One of the interests of the Moderation Team is to be more proactive in community health. In that spirit, we want to de-escalate and learn from problems before they become problems. I had that opportunity recently with what was viewed as an assumption of bad faith, and some pieces clicked together that I hope will prove useful to growth in the Rust community.
Assumptions of bad faith are when the point raised is shielded by a counter argument that cannot be addressed head-on. An example of this would be raising a complaint against a person, but refusing to let them defend themselves because they presumably will just lie. The target of the complaint can no longer defend themselves because of the assumption that any defense will be a lie.

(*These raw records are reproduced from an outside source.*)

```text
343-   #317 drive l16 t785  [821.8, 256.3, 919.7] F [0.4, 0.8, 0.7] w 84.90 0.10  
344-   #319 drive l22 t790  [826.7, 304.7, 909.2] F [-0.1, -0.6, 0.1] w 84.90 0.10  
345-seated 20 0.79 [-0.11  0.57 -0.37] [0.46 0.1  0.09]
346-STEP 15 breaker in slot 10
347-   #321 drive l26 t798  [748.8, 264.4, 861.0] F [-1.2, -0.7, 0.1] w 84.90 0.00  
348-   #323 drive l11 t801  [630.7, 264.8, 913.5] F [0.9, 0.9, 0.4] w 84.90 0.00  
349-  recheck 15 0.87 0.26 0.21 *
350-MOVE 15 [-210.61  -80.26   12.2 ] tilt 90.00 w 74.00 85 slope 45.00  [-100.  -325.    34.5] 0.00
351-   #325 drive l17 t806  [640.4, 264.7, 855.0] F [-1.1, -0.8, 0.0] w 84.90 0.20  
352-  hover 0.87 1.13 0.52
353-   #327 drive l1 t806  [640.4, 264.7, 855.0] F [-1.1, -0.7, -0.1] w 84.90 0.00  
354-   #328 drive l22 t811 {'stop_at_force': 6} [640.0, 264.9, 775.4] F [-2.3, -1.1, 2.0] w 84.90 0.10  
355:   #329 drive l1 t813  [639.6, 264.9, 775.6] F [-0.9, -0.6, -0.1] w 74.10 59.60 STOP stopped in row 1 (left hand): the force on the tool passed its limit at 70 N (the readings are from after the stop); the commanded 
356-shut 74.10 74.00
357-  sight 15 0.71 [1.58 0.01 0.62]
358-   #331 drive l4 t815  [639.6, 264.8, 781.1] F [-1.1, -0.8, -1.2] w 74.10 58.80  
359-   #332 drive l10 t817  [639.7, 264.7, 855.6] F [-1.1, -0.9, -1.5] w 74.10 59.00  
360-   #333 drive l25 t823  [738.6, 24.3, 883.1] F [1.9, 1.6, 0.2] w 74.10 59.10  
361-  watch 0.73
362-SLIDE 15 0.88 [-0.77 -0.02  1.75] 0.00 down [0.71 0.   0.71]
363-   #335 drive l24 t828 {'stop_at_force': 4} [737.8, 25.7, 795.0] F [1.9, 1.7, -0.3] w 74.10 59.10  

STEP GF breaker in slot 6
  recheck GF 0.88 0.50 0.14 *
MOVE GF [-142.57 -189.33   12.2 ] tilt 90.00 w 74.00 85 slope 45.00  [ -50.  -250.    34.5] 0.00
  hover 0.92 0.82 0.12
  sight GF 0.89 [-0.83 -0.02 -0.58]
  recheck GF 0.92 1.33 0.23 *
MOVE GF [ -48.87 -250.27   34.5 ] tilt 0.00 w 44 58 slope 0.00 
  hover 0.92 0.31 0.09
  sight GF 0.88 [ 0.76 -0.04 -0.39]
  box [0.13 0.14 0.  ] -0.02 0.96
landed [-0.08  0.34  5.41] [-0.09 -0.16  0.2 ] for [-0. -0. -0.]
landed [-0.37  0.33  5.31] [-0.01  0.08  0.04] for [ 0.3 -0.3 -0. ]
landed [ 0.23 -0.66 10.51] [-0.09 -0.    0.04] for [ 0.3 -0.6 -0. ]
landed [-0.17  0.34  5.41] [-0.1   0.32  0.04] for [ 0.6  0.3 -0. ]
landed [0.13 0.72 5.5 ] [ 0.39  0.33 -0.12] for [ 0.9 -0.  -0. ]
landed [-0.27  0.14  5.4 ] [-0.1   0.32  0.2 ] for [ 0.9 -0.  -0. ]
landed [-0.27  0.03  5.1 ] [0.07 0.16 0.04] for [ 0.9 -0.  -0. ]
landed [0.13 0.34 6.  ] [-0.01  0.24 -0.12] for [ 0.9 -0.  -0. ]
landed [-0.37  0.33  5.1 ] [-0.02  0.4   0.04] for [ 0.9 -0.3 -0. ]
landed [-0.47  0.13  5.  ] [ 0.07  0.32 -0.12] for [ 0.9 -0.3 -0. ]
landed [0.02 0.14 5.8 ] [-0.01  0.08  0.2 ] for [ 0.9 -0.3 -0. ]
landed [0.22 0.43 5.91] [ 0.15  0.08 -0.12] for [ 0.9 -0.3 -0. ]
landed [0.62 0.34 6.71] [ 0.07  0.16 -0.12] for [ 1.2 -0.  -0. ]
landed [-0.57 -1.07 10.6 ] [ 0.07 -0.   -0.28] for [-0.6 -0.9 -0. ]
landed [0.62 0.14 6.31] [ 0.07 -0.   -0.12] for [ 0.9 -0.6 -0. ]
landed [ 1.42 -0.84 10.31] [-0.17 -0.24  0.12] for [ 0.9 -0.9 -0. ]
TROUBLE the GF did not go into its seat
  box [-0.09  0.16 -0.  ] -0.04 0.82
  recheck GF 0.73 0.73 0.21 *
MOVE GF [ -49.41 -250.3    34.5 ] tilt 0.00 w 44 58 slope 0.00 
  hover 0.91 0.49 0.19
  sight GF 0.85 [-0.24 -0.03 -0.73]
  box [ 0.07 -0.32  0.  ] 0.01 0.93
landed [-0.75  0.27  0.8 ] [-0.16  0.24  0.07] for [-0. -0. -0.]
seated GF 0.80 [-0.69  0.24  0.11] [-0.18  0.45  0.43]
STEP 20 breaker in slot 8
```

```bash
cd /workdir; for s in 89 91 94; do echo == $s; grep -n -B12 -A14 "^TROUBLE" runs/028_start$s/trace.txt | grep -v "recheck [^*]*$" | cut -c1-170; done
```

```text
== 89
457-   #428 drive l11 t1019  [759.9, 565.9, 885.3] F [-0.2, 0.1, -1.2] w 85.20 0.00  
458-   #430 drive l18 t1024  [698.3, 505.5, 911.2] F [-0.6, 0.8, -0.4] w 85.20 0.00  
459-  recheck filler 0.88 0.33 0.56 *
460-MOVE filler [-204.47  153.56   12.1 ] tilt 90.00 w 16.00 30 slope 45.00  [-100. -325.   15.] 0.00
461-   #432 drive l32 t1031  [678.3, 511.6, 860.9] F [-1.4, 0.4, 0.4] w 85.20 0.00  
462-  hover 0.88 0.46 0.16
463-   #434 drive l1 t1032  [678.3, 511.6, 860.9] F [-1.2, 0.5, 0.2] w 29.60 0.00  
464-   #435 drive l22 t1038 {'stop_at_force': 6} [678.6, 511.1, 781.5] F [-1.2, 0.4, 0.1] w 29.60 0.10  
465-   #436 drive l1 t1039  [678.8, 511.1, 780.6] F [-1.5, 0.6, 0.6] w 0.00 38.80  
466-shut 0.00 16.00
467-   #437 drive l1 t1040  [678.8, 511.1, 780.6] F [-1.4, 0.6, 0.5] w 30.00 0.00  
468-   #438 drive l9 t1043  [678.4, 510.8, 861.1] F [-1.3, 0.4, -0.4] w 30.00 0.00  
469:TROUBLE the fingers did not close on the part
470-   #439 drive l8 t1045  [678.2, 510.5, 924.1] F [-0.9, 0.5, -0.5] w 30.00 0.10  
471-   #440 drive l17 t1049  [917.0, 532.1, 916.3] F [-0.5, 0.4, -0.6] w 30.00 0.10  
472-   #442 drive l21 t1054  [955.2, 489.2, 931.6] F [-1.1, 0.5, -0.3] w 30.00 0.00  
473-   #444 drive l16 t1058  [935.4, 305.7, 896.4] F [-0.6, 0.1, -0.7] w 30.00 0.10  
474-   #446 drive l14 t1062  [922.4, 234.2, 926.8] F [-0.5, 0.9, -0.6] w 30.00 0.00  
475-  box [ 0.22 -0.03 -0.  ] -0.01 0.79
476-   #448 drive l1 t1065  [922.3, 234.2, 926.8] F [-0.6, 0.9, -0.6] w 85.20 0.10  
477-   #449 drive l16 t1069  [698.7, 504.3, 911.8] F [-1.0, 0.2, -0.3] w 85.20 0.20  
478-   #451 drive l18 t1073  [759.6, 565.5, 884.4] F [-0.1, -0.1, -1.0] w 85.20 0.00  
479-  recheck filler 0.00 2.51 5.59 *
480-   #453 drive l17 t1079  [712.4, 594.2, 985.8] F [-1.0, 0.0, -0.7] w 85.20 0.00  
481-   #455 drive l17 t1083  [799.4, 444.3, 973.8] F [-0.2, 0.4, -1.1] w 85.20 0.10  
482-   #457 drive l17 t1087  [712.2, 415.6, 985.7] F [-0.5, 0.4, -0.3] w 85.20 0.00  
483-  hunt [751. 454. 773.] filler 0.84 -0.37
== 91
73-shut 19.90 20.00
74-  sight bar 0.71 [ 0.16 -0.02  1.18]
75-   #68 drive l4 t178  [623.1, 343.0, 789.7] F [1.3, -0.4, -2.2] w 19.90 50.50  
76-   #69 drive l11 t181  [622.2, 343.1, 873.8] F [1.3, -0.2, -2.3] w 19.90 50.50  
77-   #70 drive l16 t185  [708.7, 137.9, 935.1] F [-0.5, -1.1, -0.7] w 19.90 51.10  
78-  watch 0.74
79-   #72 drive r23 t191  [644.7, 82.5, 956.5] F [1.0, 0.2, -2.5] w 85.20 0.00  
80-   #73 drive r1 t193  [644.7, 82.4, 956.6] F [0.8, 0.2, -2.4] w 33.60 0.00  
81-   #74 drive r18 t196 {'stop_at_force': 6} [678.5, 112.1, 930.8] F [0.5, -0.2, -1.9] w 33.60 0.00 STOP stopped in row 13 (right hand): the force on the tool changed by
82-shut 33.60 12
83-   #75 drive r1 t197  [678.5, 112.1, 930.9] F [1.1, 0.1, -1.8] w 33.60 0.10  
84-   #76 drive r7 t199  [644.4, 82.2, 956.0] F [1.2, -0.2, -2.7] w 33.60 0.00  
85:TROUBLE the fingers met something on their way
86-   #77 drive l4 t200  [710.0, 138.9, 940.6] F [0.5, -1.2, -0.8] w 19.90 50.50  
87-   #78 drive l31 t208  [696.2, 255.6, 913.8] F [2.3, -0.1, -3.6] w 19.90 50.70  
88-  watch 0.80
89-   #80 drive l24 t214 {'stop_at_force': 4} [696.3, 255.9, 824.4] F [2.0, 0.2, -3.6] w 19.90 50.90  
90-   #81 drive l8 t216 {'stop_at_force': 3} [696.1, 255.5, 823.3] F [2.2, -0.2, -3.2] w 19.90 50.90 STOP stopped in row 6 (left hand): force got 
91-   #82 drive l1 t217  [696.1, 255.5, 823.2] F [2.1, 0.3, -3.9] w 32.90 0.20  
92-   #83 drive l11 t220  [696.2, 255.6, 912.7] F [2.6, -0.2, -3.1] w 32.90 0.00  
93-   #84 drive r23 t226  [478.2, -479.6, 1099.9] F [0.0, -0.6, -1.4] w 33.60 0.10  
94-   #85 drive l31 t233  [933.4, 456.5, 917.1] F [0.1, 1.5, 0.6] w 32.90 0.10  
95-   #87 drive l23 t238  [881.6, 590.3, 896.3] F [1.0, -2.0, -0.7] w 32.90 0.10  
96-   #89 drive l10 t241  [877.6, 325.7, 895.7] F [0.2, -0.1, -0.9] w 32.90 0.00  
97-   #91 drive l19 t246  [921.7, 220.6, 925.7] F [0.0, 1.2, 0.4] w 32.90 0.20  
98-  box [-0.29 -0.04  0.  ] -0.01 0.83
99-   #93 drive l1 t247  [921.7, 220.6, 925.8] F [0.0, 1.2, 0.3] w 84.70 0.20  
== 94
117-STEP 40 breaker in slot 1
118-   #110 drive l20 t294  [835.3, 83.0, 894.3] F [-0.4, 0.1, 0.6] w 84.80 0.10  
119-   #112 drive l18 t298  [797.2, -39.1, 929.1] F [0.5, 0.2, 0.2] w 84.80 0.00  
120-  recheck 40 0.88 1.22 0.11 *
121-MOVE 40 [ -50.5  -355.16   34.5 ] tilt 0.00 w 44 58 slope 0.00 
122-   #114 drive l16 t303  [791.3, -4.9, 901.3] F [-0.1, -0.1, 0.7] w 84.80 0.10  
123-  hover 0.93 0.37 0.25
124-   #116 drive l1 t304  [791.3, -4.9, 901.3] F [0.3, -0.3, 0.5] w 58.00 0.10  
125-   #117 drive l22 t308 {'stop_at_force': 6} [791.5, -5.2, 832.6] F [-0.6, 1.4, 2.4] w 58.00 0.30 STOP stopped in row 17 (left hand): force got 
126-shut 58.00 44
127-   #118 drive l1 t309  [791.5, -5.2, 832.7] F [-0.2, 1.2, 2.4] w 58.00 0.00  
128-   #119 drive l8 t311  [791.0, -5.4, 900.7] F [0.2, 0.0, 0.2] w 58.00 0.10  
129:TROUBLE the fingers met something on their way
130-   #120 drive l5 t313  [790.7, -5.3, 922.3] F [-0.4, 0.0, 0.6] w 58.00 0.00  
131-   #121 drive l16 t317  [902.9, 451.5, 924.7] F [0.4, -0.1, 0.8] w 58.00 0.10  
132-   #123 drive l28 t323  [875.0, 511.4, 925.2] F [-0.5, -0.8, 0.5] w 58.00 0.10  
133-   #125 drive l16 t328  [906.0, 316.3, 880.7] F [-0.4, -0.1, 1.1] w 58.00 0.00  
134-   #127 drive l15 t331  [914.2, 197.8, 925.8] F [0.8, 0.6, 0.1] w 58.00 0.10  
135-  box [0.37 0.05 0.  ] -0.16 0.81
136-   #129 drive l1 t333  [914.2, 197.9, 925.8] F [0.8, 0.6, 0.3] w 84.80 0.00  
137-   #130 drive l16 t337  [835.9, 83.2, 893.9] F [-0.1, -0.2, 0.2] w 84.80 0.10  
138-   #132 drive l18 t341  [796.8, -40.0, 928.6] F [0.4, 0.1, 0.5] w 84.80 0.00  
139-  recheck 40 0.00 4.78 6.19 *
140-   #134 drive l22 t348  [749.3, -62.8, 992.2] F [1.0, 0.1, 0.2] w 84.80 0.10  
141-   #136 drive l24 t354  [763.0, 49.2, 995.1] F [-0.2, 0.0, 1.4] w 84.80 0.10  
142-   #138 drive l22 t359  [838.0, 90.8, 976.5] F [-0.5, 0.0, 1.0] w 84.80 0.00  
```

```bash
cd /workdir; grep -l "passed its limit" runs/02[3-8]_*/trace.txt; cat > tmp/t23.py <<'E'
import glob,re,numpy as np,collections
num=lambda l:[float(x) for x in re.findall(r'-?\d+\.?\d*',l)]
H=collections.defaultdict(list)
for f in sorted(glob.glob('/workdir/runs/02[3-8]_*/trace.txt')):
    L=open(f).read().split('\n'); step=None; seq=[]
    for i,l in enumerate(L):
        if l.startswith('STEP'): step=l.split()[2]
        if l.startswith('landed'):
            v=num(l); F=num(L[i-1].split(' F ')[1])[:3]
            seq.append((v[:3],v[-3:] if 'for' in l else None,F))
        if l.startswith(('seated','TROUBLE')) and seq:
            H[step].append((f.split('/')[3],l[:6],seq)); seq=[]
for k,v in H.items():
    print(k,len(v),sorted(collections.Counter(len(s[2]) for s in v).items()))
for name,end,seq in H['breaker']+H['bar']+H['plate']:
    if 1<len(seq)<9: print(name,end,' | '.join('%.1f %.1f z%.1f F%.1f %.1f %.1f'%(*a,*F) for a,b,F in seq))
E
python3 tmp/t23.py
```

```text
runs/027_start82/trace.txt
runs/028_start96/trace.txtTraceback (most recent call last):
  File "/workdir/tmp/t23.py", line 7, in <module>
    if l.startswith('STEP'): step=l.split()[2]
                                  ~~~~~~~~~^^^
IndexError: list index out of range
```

One of the troublesome parts of an assumption of bad faith is that it is centred in a belief. It's much easier to learn a thing than to unlearn it, and so trying to unseat an assumption of bad faith is tricky at best. This case especially could have been much more challenging, for the assumption of bad faith was about usage of power. It's easy to take authority arguments and assume that nothing can come from them. Challenging the status quo is a form of conflict that humanity has a lot of experience with, but it's a rare sight nowadays to see positive, productive reception to those that feel the need.
I can't easily accept stagnation. It's a flaw at times, but here I hope I am utilising it as a strength. I didn't want to treat this situation as I may have in the past. I'm working on my growth, and I want Rust to grow as well. Social problems need social solutions, and social traumas need social recovery. I began looking at this as trauma, and why we might see bad faith power arguments in our community.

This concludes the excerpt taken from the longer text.